Mitochondrial quality control is also affected in ALS. For instance, proteins regulating fusion and fission, such as OPA1 and DRP1, are dysregulated, leading to imbalanced mitochondrial dynamics [208, 209]. In addition, ALS mitochondria exhibit reduced calcium buffering capacity and increased susceptibility to mPTP opening, ultimately triggering apoptotic and necroptotic pathways [210, 211]. As mentioned earlier, mitochondria-targeted antioxidants have shown promise in experimental ALS models. For example, MitoQ reduced nitroxidative stress, preserved mitochondrial function, and extended survival in ALS mice, while other small molecules aimed at stabilizing calcium homeostasis or promoting mitophagy may offer therapeutic potential as well [81, 212, 213].
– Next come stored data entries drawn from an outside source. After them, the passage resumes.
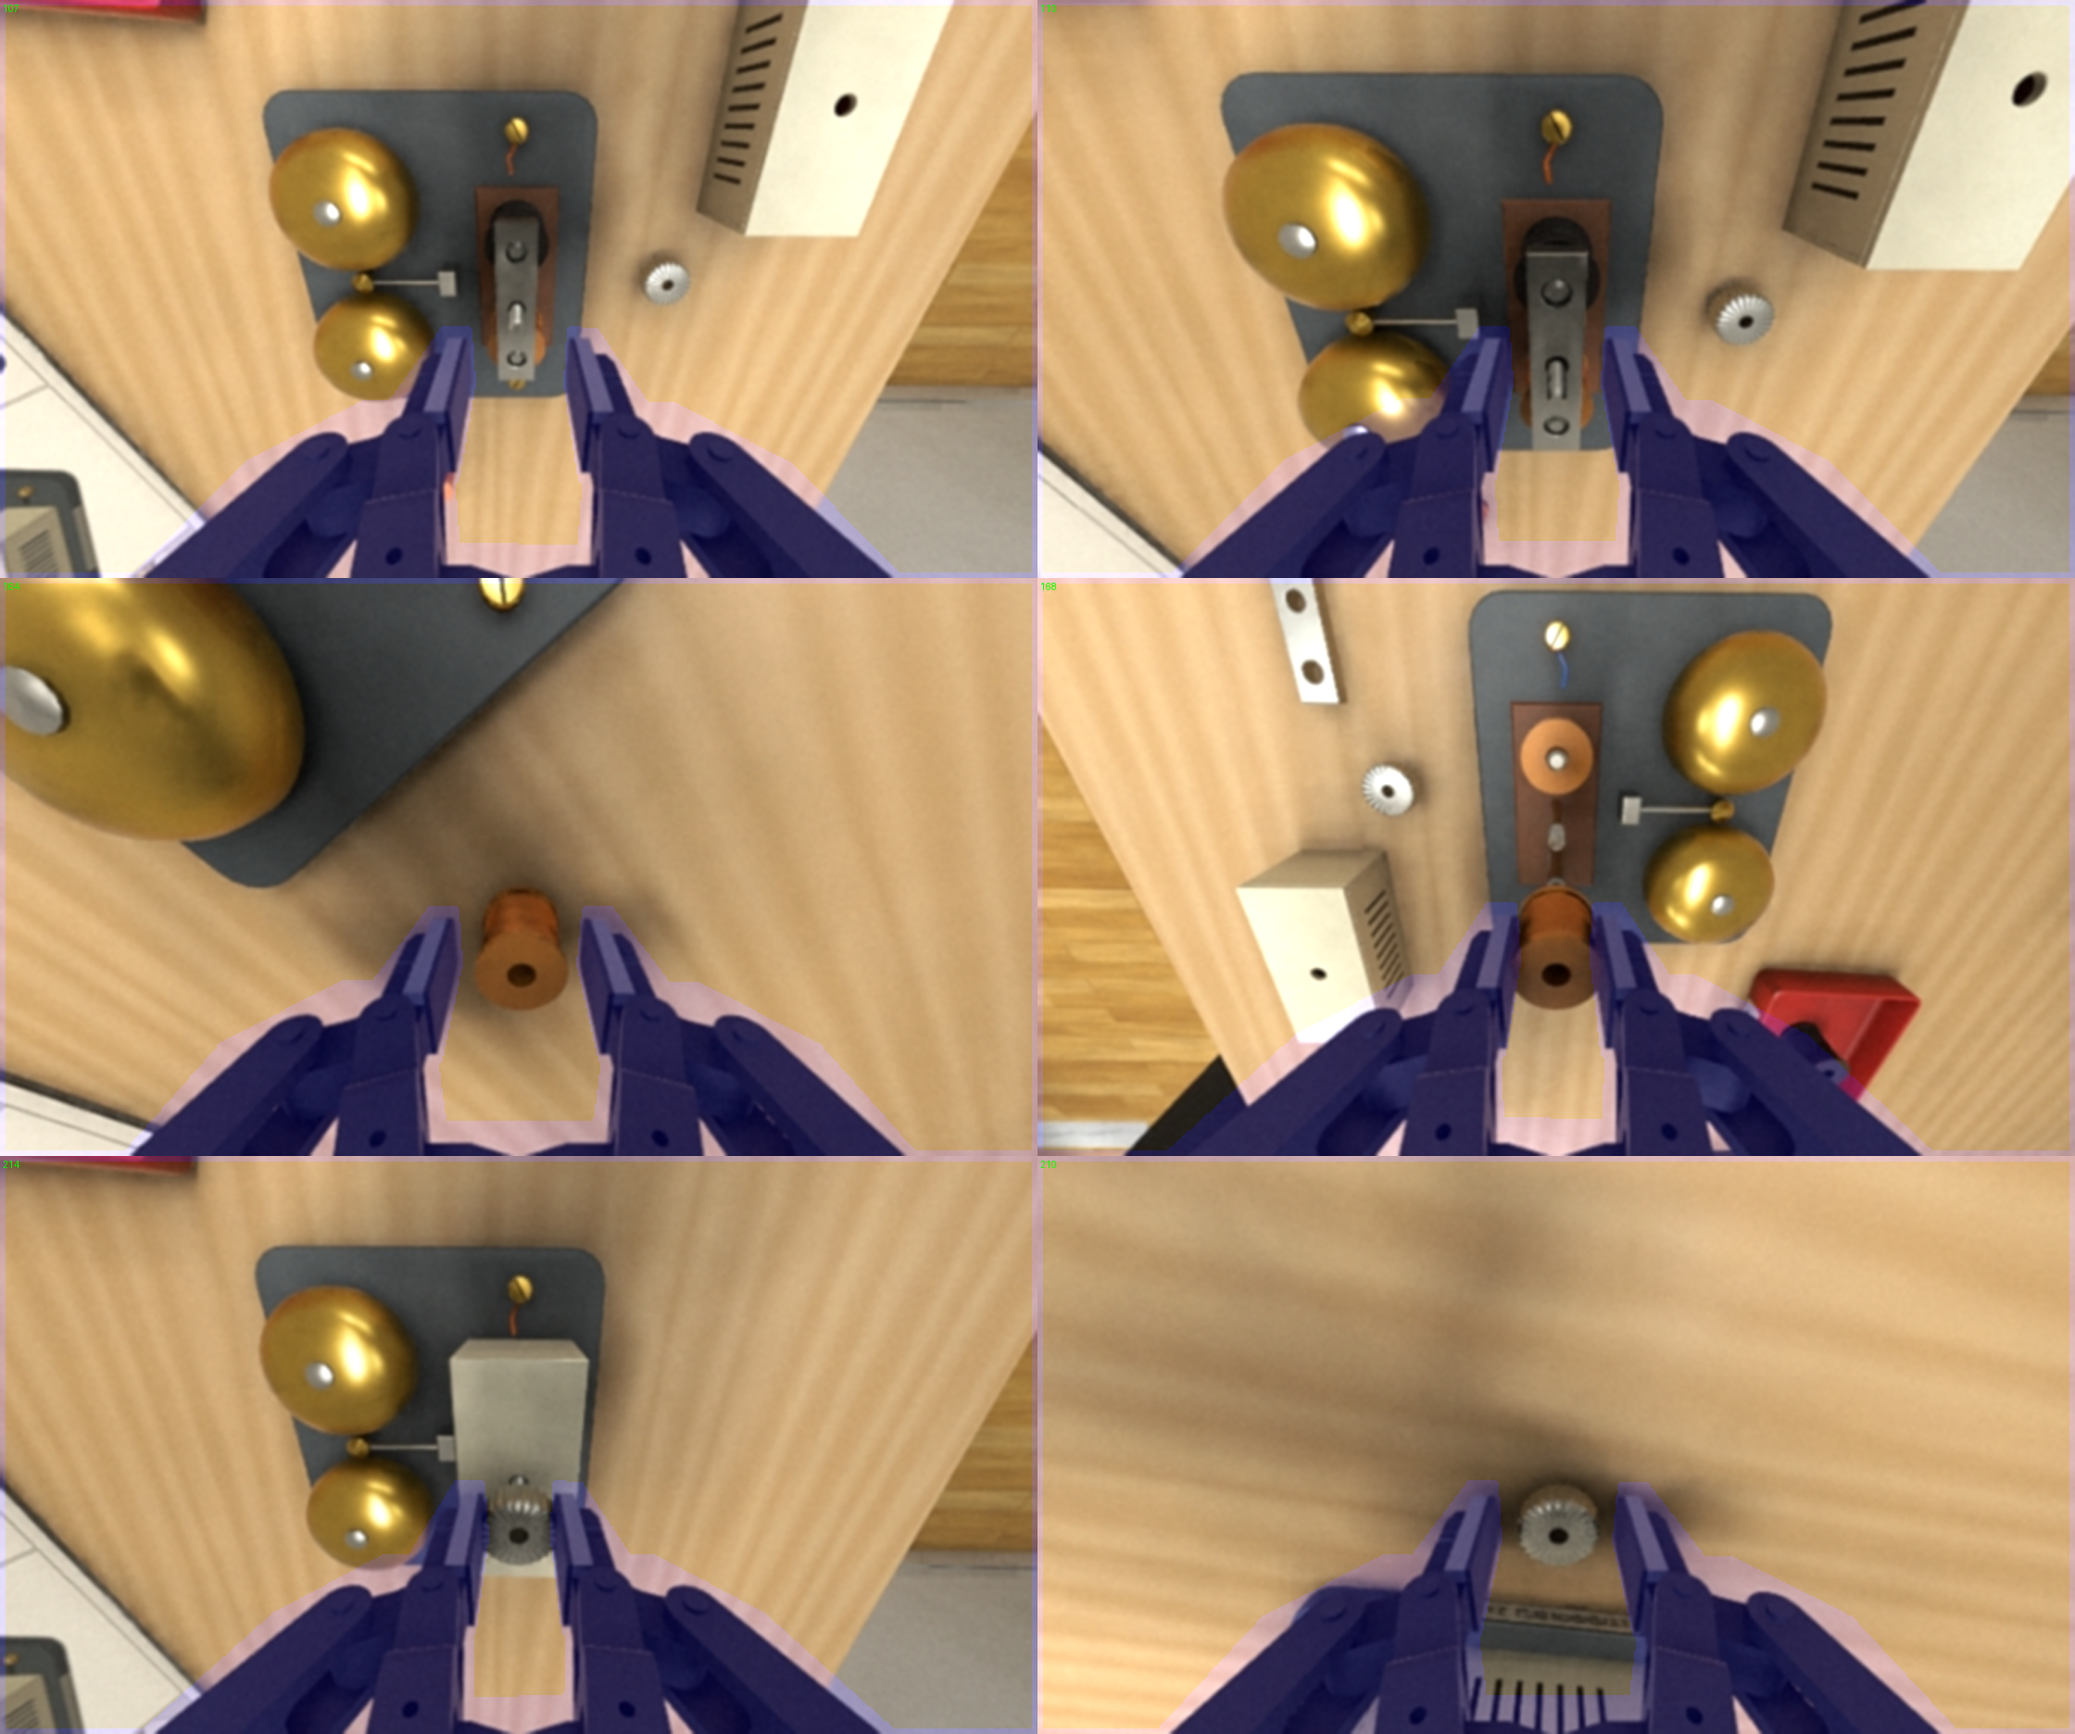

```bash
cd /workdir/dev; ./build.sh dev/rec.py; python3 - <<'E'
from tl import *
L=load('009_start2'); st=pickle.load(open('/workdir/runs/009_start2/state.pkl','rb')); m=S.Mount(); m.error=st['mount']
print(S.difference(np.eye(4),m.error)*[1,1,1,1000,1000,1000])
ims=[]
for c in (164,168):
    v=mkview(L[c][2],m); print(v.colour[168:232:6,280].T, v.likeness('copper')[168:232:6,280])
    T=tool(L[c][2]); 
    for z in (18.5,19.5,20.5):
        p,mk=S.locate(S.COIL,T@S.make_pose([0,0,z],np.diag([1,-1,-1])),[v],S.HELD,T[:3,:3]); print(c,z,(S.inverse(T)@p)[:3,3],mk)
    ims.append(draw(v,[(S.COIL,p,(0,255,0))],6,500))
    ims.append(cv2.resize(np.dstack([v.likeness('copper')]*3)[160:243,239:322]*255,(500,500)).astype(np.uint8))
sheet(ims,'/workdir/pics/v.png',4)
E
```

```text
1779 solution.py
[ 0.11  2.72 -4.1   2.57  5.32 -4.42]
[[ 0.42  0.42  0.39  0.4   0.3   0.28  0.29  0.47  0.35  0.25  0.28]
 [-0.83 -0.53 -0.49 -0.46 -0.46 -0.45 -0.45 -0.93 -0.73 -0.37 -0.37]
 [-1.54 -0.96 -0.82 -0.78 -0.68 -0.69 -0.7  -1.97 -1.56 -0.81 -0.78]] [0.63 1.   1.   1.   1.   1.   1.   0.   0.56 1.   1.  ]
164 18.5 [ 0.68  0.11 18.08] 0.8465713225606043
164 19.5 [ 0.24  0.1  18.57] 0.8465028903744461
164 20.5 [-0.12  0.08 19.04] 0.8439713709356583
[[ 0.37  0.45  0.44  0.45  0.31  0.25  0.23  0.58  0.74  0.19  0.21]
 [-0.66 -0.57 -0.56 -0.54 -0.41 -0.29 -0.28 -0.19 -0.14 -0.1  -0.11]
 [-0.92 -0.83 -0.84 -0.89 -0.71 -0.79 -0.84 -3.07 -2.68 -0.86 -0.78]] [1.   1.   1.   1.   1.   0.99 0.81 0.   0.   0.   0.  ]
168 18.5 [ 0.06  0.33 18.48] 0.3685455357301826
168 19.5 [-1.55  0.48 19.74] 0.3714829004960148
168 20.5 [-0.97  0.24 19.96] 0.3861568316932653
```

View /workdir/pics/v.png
Interestingly, findings by Zhang et al. extend mitochondrial involvement in ALS beyond the CNS to the GI tract and ENS. The research team performed longitudinal studies in SOD1^G93A^ mice and uncovered that intestinal dysmotility, gliosis, and smooth muscle alterations occur before the onset of motor symptoms, revealing a correlation between early mitochondrial dysfunction and aggregation of mutant SOD1 in both the ENS and subsequently the spinal cord. Importantly, manipulation of the gut microbiome using butyrate or antibiotics reduced mutant SOD1 aggregation, improved enteric neuromuscular function, and delayed motor decline. Moreover, transplantation experiments showed that feces from presymptomatic ALS mice accelerated SOD1 aggregation in human colonoids, directly linking microbial dysbiosis to disease pathology [214]. Taken together, ALS shows how mitochondrial dysfunction is involved in oxidative stress, calcium imbalance, and impaired organelle quality control. This mitochondrial pathology not only drives motor neuron degeneration but also highlights mitochondria as an attractive therapeutic target in ALS as well as the other neurodegenerative disorders described above.
Conclusion
Mitochondria play a fundamental role in neuronal health, influencing bioenergetics, redox balance, calcium homeostasis, and regulated cell death pathways. Their contribution to the onset and progression of neurodegenerative disorders is well established in the CNS, where extensive evidence demonstrates that mitochondrial dysfunction is a major driver of neuronal vulnerability and disease pathology. In contrast, the role of mitochondria in the ENS remains understudied. Nevertheless, given the shared metabolic demands, structural parallels, and functional similarities between CNS and ENS neurons, it is likely that mitochondrial defects contribute to neurodegeneration in the gut as well. Continued investigation into ENS-specific mitochondrial biology will be essential for uncovering disease mechanisms and may ultimately reveal new therapeutic opportunities that span both nervous systems.